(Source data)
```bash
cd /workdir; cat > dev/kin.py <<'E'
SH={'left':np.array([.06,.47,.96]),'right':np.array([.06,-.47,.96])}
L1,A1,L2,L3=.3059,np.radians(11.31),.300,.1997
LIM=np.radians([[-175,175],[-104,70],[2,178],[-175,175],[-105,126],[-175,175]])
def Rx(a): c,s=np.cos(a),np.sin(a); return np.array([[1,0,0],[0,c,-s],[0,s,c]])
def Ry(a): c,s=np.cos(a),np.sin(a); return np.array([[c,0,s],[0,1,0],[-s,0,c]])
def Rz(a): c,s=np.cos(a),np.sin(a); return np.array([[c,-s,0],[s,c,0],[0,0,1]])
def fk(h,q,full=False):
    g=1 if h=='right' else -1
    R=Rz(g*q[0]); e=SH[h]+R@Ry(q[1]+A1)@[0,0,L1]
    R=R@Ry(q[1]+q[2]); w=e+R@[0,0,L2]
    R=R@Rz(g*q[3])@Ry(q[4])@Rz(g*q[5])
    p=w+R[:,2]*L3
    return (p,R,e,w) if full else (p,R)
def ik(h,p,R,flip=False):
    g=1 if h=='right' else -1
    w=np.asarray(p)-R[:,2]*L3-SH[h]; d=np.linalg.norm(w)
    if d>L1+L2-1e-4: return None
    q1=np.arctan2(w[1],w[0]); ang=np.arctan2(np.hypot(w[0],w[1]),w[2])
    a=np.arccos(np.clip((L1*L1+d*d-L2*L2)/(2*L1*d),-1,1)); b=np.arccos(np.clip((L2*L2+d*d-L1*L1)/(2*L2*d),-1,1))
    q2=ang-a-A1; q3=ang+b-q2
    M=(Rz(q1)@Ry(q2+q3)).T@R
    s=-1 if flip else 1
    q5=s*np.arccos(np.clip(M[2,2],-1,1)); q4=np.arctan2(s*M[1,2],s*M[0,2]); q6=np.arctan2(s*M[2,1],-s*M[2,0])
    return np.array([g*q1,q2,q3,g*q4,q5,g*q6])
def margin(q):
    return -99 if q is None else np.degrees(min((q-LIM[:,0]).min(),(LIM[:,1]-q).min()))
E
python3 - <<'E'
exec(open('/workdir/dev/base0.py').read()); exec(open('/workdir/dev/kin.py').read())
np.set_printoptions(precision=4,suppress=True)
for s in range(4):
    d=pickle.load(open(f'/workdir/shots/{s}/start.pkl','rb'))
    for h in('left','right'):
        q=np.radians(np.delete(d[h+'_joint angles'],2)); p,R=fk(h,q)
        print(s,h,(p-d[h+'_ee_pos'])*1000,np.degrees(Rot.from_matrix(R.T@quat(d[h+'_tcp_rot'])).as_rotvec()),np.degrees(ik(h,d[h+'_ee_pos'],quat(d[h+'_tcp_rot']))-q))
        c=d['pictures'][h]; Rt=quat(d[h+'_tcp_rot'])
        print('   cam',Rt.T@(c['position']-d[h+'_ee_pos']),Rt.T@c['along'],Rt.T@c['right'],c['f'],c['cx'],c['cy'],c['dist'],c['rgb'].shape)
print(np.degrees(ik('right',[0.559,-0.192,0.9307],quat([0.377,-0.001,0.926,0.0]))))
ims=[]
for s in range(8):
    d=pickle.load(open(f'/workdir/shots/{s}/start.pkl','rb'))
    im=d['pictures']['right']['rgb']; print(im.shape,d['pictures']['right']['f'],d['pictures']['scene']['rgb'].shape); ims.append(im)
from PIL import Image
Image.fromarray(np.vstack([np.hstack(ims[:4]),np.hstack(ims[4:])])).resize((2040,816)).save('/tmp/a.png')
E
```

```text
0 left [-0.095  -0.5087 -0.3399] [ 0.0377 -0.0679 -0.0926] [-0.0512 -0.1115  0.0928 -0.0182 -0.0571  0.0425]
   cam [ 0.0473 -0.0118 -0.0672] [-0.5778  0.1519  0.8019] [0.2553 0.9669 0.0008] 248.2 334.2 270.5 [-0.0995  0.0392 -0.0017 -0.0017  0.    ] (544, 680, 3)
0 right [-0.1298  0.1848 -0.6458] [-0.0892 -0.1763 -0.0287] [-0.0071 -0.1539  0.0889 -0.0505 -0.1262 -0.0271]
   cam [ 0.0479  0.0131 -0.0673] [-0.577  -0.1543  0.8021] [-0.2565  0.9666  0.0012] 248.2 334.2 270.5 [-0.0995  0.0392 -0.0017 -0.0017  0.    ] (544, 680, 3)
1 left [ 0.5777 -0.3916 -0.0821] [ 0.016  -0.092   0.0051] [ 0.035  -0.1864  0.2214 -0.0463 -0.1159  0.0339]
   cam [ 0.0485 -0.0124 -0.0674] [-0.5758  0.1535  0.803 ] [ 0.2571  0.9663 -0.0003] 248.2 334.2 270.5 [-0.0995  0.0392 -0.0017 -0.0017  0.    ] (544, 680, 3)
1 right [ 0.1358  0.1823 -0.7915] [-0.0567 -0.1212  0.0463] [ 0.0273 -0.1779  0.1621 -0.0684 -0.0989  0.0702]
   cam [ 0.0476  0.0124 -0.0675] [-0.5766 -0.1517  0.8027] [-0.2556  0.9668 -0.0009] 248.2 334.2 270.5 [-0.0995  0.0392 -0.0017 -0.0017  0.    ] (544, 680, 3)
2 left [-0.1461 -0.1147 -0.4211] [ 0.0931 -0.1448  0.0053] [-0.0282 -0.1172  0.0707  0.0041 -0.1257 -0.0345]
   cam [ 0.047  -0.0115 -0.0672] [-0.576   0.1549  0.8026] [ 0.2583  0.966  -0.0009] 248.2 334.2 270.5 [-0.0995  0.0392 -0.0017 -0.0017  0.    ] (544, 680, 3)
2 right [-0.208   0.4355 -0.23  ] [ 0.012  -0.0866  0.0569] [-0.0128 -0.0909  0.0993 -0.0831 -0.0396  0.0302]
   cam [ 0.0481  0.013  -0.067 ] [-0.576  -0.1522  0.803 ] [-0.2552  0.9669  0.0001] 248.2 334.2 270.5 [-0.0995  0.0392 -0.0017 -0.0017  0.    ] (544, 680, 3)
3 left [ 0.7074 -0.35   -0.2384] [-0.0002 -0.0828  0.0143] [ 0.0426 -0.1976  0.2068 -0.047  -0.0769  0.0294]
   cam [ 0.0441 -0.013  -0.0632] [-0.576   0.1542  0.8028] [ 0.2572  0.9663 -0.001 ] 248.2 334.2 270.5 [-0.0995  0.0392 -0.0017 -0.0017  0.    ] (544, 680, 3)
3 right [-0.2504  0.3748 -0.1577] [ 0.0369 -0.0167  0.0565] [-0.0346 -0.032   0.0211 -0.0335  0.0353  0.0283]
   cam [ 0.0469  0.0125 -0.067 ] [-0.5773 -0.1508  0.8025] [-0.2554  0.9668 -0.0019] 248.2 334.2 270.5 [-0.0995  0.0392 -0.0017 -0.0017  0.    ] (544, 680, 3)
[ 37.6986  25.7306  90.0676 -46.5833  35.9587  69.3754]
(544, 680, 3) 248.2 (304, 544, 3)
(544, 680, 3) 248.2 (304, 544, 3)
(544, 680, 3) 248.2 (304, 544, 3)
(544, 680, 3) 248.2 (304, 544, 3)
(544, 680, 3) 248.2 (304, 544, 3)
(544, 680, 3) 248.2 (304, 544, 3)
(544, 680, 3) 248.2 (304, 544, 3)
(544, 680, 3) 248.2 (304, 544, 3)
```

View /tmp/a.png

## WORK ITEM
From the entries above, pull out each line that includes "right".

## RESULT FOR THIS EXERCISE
SH={'left':np.array([.06,.47,.96]),'right':np.array([.06,-.47,.96])}
    g=1 if h=='right' else -1
    g=1 if h=='right' else -1
    for h in('left','right'):
        print('   cam',Rt.T@(c['position']-d[h+'_ee_pos']),Rt.T@c['along'],Rt.T@c['right'],c['f'],c['cx'],c['cy'],c['dist'],c['rgb'].shape)
print(np.degrees(ik('right',[0.559,-0.192,0.9307],quat([0.377,-0.001,0.926,0.0]))))
    im=d['pictures']['right']['rgb']; print(im.shape,d['pictures']['right']['f'],d['pictures']['scene']['rgb'].shape); ims.append(im)
0 right [-0.1298  0.1848 -0.6458] [-0.0892 -0.1763 -0.0287] [-0.0071 -0.1539  0.0889 -0.0505 -0.1262 -0.0271]
1 right [ 0.1358  0.1823 -0.7915] [-0.0567 -0.1212  0.0463] [ 0.0273 -0.1779  0.1621 -0.0684 -0.0989  0.0702]
2 right [-0.208   0.4355 -0.23  ] [ 0.012  -0.0866  0.0569] [-0.0128 -0.0909  0.0993 -0.0831 -0.0396  0.0302]
3 right [-0.2504  0.3748 -0.1577] [ 0.0369 -0.0167  0.0565] [-0.0346 -0.032   0.0211 -0.0335  0.0353  0.0283]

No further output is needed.